Learning How to Live In-between
This season of living in-between has made the past few weeks seem uneventful–online.
During my two week vacation to Australia and New Zealand I was hiking, snorkeling, paddle-boarding, boating, sailing, reading, and moving through the days without much thought for anything else.
Apart from that, I’ve been at the desk, working through the next stretch of Elspeth’s story, and returning to the ordinary things in between.
There’s a restlessness that comes with waiting in the stillness — and if you listen hard enough, you can hear the answers in the unspoken.
On Progress, Patience, and the Long View
Years ago, this kind of season made me uneasy. I wanted visible progress. Proof that something was happening. I believed that progress had to announce itself in order to count.

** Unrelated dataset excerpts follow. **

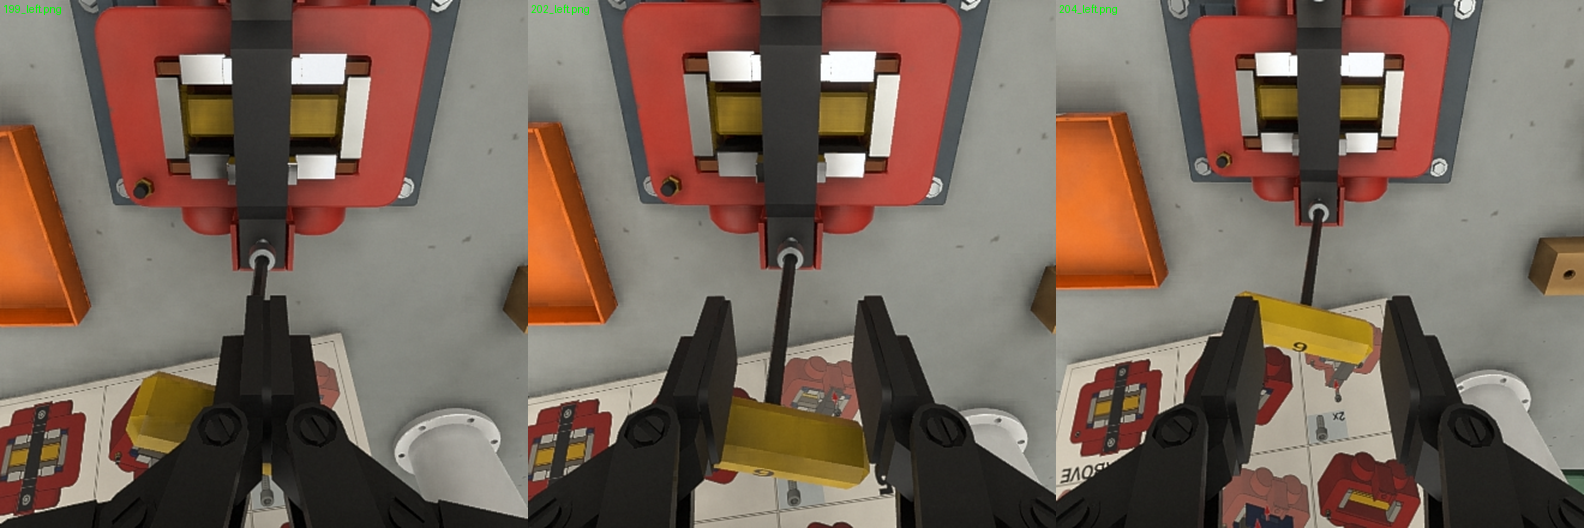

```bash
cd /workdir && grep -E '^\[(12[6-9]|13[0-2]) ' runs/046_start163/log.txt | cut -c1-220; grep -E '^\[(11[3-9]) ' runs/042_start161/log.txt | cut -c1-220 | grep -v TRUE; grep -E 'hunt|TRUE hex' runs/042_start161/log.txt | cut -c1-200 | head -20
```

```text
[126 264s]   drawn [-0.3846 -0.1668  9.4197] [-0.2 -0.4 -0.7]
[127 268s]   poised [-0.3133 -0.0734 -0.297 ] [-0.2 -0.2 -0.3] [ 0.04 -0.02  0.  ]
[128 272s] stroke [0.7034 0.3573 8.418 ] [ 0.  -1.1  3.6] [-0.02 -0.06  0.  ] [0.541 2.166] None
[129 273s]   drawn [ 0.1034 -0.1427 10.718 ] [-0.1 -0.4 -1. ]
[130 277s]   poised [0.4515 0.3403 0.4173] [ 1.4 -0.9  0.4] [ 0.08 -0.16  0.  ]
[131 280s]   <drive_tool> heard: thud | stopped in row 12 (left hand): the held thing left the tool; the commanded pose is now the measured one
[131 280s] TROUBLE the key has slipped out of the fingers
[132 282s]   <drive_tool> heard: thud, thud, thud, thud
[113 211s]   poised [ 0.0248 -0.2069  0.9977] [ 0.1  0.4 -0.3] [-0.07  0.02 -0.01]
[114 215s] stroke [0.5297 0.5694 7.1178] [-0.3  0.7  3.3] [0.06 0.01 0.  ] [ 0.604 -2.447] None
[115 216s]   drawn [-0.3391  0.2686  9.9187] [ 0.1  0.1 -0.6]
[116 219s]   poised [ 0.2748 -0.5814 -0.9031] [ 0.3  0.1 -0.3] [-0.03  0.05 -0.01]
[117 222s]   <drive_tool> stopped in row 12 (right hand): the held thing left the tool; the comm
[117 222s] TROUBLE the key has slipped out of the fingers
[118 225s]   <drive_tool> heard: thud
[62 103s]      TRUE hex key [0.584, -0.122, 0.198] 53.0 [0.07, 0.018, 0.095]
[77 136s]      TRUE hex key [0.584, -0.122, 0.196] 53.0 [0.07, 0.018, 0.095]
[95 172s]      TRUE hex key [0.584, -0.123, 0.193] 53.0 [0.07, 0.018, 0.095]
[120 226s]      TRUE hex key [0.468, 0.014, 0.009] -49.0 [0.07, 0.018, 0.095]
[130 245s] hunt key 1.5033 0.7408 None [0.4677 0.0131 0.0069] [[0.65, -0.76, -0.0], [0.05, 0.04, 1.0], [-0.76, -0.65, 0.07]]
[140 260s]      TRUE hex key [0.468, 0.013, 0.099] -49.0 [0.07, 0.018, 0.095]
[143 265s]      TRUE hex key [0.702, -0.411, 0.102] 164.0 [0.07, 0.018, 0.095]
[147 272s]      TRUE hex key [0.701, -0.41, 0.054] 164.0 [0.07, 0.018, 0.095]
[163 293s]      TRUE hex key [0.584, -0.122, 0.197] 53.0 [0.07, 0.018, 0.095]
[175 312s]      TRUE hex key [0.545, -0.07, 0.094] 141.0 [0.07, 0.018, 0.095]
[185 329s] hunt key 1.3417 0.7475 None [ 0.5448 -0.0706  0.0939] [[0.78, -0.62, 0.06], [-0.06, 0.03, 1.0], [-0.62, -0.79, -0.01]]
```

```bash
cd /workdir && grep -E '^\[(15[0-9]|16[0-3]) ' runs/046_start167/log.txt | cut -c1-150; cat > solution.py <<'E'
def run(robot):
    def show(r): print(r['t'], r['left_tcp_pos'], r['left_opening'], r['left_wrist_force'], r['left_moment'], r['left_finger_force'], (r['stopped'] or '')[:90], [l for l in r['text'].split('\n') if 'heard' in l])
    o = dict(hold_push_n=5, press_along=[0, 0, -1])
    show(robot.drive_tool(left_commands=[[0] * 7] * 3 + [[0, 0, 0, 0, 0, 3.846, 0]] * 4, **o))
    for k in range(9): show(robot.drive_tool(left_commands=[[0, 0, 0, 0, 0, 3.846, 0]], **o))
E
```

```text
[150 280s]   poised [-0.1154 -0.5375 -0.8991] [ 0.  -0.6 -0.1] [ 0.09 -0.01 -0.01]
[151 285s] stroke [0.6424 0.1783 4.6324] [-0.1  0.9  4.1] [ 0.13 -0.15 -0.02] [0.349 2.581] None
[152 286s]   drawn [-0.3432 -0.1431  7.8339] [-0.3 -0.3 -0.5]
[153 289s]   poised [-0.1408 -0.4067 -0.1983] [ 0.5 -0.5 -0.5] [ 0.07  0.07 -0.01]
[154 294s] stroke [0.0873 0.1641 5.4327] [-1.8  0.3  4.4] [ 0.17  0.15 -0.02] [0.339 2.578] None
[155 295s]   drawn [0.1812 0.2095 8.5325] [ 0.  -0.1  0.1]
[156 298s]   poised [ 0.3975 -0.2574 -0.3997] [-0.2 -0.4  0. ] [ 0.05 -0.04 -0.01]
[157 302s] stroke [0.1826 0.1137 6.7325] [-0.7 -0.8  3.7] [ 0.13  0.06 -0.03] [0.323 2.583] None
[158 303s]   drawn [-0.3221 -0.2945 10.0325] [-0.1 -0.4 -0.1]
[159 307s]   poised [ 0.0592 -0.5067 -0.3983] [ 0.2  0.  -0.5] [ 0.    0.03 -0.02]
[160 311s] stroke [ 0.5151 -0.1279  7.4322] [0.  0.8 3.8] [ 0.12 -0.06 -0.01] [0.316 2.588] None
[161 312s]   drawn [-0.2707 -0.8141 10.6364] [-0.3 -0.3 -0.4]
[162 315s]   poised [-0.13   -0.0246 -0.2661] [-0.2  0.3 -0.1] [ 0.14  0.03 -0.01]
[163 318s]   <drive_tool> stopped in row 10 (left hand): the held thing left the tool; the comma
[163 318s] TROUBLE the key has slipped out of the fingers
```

I let go of that way of thinking when I was training for competitions. Showing up in my everyday life, day after day after day after day.
Eating the same foods.
Doing the same workouts.
Trusting that when I reached the end, the finished result would appear only because I had stayed with it.
Parenting taught me the same thing, only with more moving parts.
You do the work,
Try to stay present,
And then you adjust–
Accepting that you don’t get to control most of it — especially when you’re raising another human being with their own thoughts and feelings.
Returning to the Page–Living the In-between
That’s where I am now.
I come back to the pages and I think about what comes next for Elspeth.
Some days I settle into it easily.
Others I resist it.
Both are valid.
I don’t try to explain away this part of the process anymore.
It is what it is.
The work moves when it’s ready to move.
I show up and meet it where it is.
That’s the season I’m in–living in the in-between.
When Nothing is Resolved
I’m practicing something I’ve had to practice before: staying present without bracing. Letting the days pass without demanding they justify themselves. Accepting that this, too, is part of the work — even if it looks nothing like the part that can be measured.
I’m working hard not to dress that up anymore.
Because I see how many of us have forgotten how to sit inside a moment that doesn’t offer immediate resolution. We reach for noise. For motion. For anything that keeps us from feeling the unease of an unanswered season: Scrolling. Numbing. Planning. Explaining. Fixing.
And sometimes the deeper work is none of that.
Oftentimes the work is learning how to stay.
If you’re here too — in a season that’s asking more patience of you than you expected — you’re not alone.
Some paths don’t ask for action right away.
Instead, they ask for vulnerability–relinquishing the need to control every outcome.
Then they ask you to stop managing the moment and begin inhabiting it.
And if that’s where you are, I hope you give yourself permission to stay there long enough for something real to take root.